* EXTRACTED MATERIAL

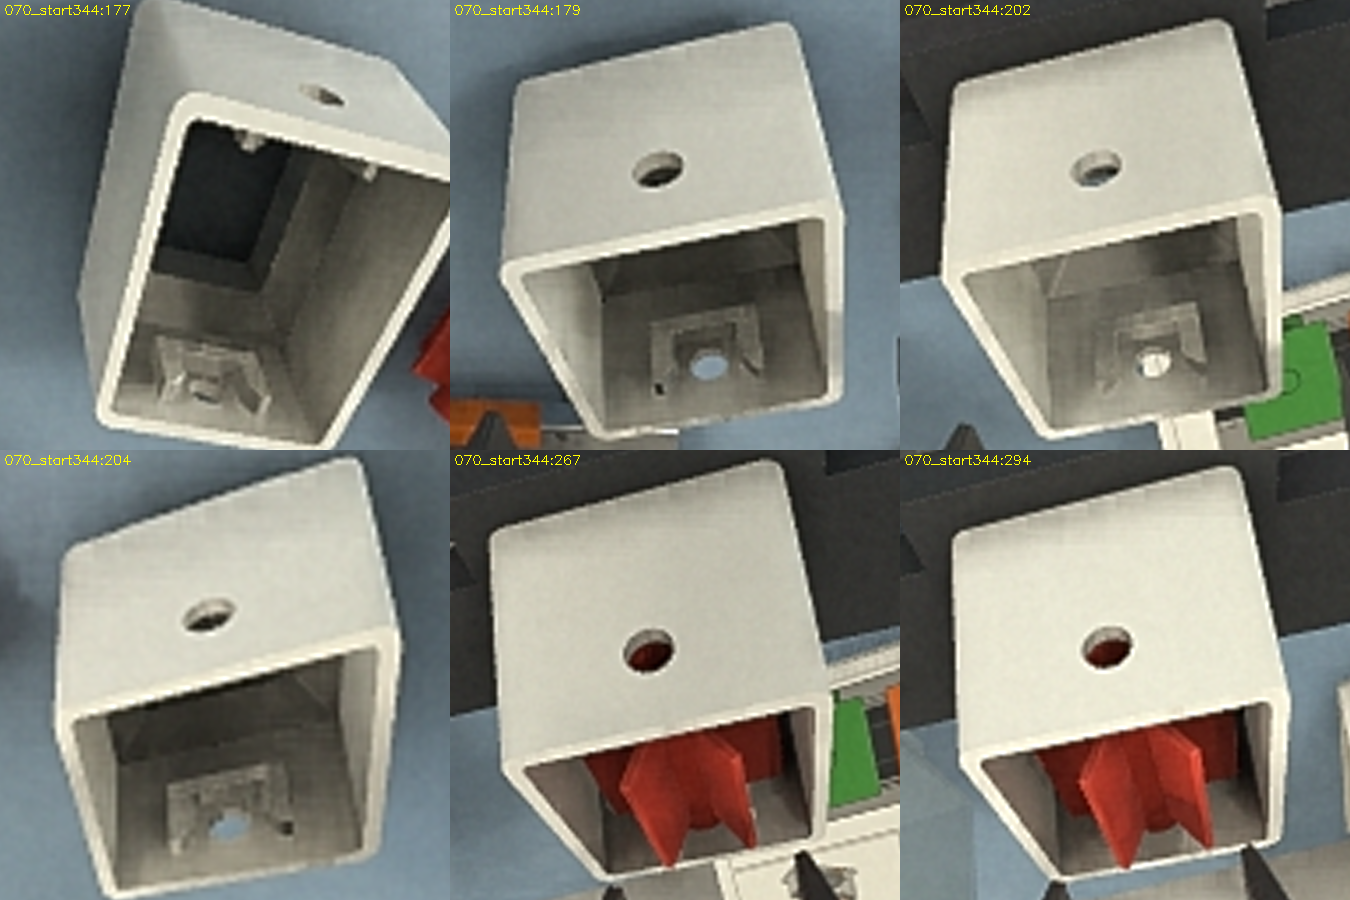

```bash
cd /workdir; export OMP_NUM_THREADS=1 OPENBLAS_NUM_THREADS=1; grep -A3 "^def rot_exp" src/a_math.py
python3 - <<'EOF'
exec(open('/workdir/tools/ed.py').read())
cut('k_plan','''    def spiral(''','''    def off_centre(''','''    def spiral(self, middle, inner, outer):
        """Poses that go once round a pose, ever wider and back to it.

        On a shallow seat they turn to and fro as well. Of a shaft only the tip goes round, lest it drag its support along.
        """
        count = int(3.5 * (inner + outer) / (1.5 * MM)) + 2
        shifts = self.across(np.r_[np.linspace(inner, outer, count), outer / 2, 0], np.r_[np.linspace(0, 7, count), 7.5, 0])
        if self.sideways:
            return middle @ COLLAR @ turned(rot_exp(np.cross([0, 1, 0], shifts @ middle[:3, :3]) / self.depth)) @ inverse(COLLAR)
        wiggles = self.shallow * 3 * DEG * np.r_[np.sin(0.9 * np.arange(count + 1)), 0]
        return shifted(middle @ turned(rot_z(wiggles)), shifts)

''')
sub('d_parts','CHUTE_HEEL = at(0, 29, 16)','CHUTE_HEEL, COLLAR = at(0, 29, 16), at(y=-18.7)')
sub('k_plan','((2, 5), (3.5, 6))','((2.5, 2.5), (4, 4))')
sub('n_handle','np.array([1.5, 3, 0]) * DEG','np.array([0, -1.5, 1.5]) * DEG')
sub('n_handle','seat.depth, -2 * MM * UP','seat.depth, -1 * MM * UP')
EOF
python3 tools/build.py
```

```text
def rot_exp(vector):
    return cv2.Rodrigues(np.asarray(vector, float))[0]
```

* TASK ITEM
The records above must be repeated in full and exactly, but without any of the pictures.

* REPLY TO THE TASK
```bash
cd /workdir; export OMP_NUM_THREADS=1 OPENBLAS_NUM_THREADS=1; grep -A3 "^def rot_exp" src/a_math.py
python3 - <<'EOF'
exec(open('/workdir/tools/ed.py').read())
cut('k_plan','''    def spiral(''','''    def off_centre(''','''    def spiral(self, middle, inner, outer):
        """Poses that go once round a pose, ever wider and back to it.

        On a shallow seat they turn to and fro as well. Of a shaft only the tip goes round, lest it drag its support along.
        """
        count = int(3.5 * (inner + outer) / (1.5 * MM)) + 2
        shifts = self.across(np.r_[np.linspace(inner, outer, count), outer / 2, 0], np.r_[np.linspace(0, 7, count), 7.5, 0])
        if self.sideways:
            return middle @ COLLAR @ turned(rot_exp(np.cross([0, 1, 0], shifts @ middle[:3, :3]) / self.depth)) @ inverse(COLLAR)
        wiggles = self.shallow * 3 * DEG * np.r_[np.sin(0.9 * np.arange(count + 1)), 0]
        return shifted(middle @ turned(rot_z(wiggles)), shifts)

''')
sub('d_parts','CHUTE_HEEL = at(0, 29, 16)','CHUTE_HEEL, COLLAR = at(0, 29, 16), at(y=-18.7)')
sub('k_plan','((2, 5), (3.5, 6))','((2.5, 2.5), (4, 4))')
sub('n_handle','np.array([1.5, 3, 0]) * DEG','np.array([0, -1.5, 1.5]) * DEG')
sub('n_handle','seat.depth, -2 * MM * UP','seat.depth, -1 * MM * UP')
EOF
python3 tools/build.py
```

```text
def rot_exp(vector):
    return cv2.Rodrigues(np.asarray(vector, float))[0]
```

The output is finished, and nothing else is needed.